Sulla morte provocata di Lucio Magri

Quello che fa discutere non è tanto la scelta di morire di Magri - quanti suicidi ci sono ogni giorno! - quanto le modalità 'medicalmente assistite' e la partecipazione di altre persone al fatto, sia gli amici e i compagni, informati e partecipi in qualche modo all'ultimo saluto, sia le persone professionalmente attive nell'assistere e provocare la morte. Ci dicono che Magri era depresso e che dopo la morte della compagna riteneva, lo ha scritto, di non avere più l'intelligenza, la determinazione e la capacità di continuare a dare un contributo valido al vivere comune. O qualcosa di simile. Riteneva cioè che la sua vita non valesse più la pena di viverla. Mai l'espressione è così giusta: "valere la pena", cioè avere un valore uguale alla pena, al dolore di vivere. La questione mi interessa non tanto da un punto di vista giuridico , che pure è importante, quanto psicologico a livello non solo individuale ma sociale, al di là dell'alone narcisistico, se vogliamo, delle parole scritte da Magri.
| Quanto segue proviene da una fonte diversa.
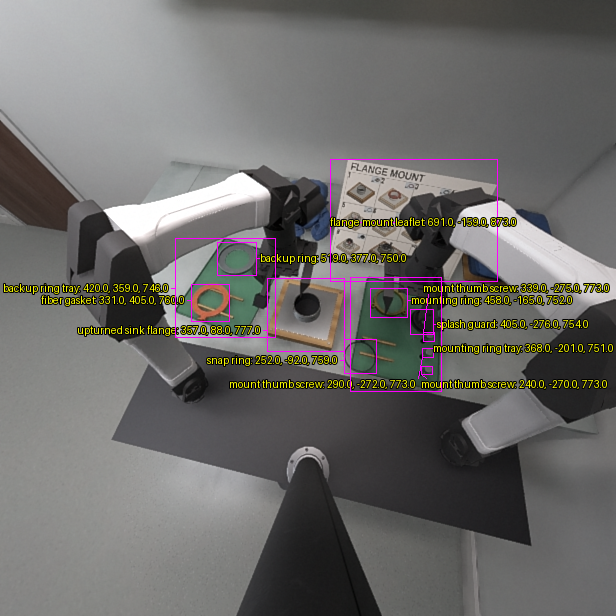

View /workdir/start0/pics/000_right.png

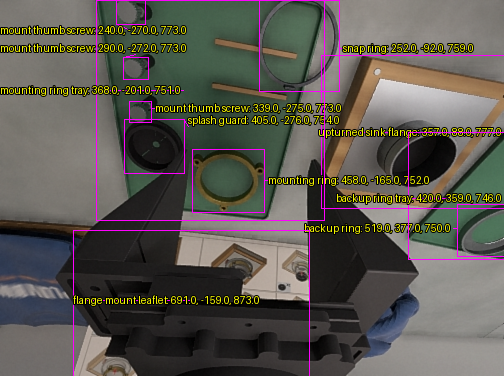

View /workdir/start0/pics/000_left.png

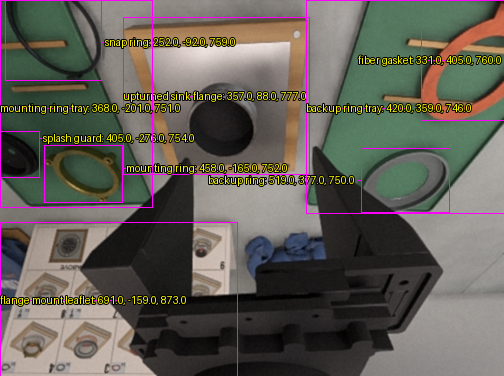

La motivazione dei partecipanti all'evento e di chi è per l'eutanasia e la libertà di suicidio assistito è che il decidere sulla fine della (propria) vita è ritenuto un diritto inalienabile anche se non riconosciuto quasi da nessuna parte, tranne che in Olanda e in Svizzera, sembra. Direttamente collegato a questo concetto c'è, credo, quello della responsabilità personale dei propri atti. Uno è libero di scegliere se è responsabile. Un minore non è considerato responsabile,- almeno fino a quattordici anni, solo parzialmente da quattordici a diciotto - e quindi non è considerato libero delle proprie scele. Ugualmente non lo è un soggetto interdetto, per incapacità mentale, ad esempio, la cui responsabilità la Legge affida a un tutore (oggi si parla di amministratore di sostegno). Questione fondamentale quindi sarebbe quella di valutare se il suicida al momento della scelta è responsabile o in qualche modo menomato nella sua facoltà di giudizio e quindi non responsabile, nè libero di decidere, almeno giuridicamente. Toccherebbe allora al suo tutore deciderlo, eventualmente, ma probabilmente molto meno persone sarebbero d'accordo, nel timore di un qualche 'conflitto di interessi'.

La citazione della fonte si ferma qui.